Many further embodiments are conceivable without departing from the scope and spirit of the invention.

Claims

1. A method for producing soot with defined characteristics, for measurement, calibration, test, or filter-testing purposes, comprising the steps of:

supplying fuel gas and oxidation gas into a combustion chamber,

bringing the fuel gas and oxidation gas to react in the combustion chamber, so that a flame arises,

setting flow conditions in the combustion chamber, so that a gas flow in the flame runs in a non-turbulent manner, and

supplying a cooling and dilution gas to the combustion chamber, downstream of the flame with respect to a flow direction.

2. The method according to claim 1, wherein the cooling and dilution gas is supplied to the combustion chamber from several sides, and is emitted towards a middle.

3. The method according to claim 2, wherein the cooling cooling and dilution gas is supplied to the combustion chamber from at least three inlets, each of the at least three inlets being a nozzle or an opening.

4. The method according to claim 3, wherein the inlets are arranged annularly around a middle.

5. The method according to claim 3, wherein the inlets are openings in a wall of the combustion chamber.

6. The method according to claim 1, wherein said cooling cooling and dilution gas is air.

7. The method according to claim 6, wherein the air is chosen to be at room temperature.
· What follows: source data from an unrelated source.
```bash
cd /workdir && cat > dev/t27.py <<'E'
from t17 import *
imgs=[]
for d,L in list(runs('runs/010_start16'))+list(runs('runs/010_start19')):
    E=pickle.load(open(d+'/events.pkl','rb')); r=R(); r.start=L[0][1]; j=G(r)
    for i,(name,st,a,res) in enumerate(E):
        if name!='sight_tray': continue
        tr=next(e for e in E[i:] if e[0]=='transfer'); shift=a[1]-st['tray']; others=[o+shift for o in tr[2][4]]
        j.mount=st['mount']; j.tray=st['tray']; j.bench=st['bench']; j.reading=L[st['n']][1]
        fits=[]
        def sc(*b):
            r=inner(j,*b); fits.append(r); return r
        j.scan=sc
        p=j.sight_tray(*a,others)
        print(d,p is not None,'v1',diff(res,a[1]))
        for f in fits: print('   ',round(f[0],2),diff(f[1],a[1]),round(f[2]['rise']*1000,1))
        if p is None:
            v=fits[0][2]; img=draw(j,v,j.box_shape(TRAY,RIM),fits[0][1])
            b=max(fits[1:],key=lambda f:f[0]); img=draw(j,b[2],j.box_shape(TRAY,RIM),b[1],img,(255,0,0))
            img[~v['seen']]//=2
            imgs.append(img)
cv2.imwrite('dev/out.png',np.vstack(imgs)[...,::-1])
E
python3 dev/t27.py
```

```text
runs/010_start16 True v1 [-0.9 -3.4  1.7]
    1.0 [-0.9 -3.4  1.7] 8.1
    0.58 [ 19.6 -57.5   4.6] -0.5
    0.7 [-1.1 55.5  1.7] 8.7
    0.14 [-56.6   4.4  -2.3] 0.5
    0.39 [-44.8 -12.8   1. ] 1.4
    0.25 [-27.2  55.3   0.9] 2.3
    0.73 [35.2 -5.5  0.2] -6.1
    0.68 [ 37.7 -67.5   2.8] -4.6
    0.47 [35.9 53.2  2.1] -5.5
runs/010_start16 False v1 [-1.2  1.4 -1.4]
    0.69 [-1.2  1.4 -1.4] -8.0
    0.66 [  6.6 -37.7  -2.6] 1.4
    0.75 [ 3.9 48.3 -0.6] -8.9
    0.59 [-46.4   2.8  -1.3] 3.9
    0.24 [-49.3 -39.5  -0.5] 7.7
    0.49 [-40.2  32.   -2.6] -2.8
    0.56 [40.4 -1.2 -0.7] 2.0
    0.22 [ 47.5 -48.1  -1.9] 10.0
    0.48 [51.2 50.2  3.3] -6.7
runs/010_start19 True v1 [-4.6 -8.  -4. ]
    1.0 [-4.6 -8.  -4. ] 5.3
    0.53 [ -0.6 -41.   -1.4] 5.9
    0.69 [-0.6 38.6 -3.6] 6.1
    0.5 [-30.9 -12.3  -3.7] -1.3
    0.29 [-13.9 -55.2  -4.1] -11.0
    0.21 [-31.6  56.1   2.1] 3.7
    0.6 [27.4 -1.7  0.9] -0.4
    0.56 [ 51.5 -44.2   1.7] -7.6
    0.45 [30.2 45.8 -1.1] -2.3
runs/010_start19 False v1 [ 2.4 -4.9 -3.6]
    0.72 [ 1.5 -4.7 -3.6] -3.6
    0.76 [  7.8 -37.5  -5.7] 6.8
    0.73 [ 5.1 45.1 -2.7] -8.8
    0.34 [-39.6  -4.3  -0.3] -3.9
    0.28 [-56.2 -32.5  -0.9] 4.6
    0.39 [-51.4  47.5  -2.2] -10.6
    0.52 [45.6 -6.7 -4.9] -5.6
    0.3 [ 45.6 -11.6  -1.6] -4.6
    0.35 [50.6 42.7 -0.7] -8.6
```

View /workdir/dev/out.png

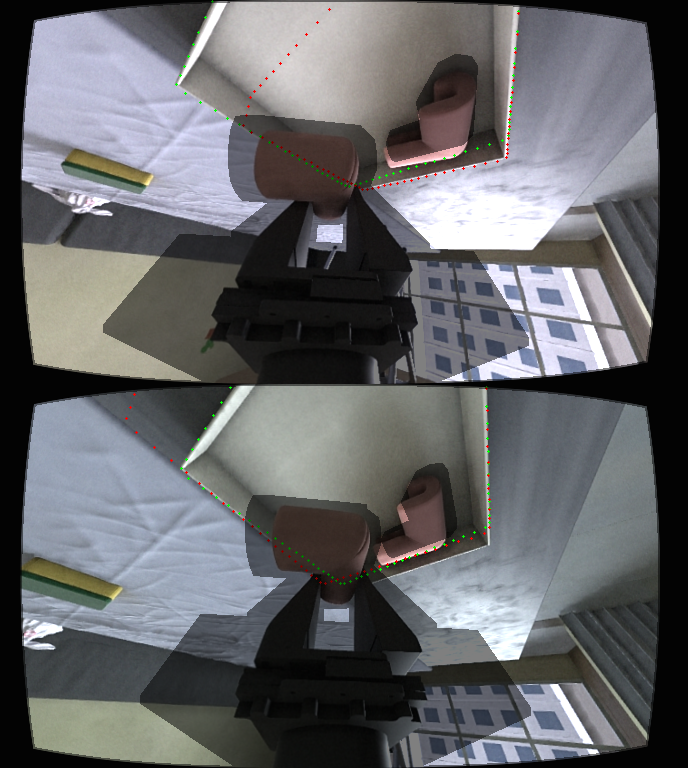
8. A device for producing soot with defined characteristics for measurement, calibration, test, or filter-testing purposes, comprising

a combustion chamber in which a flame may be formed,

a supply into the combustion chamber, for fuel gas and oxidation gas, for forming the flame,

wherein flow conditions in the combustion chamber in an operating condition of the device are set such that a gas flow in the flame runs in a non-turbulent manner, and

further comprising at least one inlet for supplying a cooling and dilution gas into the combustion chamber, said at least one inlet being arranged downstream of the flame with respect to a flow direction.

9. The device according to claim 8, wherein said at least one inlet includes a plurality of inlets for the supply of cooling and dilution gas from different directions.

10. The device according to claim 8, wherein said at least one inlet includes at least one of an opening or a nozzle.

11. The device according to claim 9, comprising at least three inlets arranged downstream of the flame annularly around a middle, such as to emit the cooling and dilution gas towards the middle in an operating condition.

12. The device according to claim 11, where each one of said at least three inlets is either an opening or a nozzle.

13. The device according to claim 8, wherein the inlet is designed as a hole in a wall of the combustion chamber, and wherein an environment gas flows through this hole into the combustion chamber in the operating condition, and thereby acts as the cooling and dilution gas.

14. The device according to claim 13, further comprising an outer chamber which surrounds the combustion chamber at least in the region of the hole in the wall, the outer chamber containing the environment gas.

15. The device according to claim 8, wherein a distance (L) between the supply for fuel gas and oxidation gas, and the at least one inlet is tunable.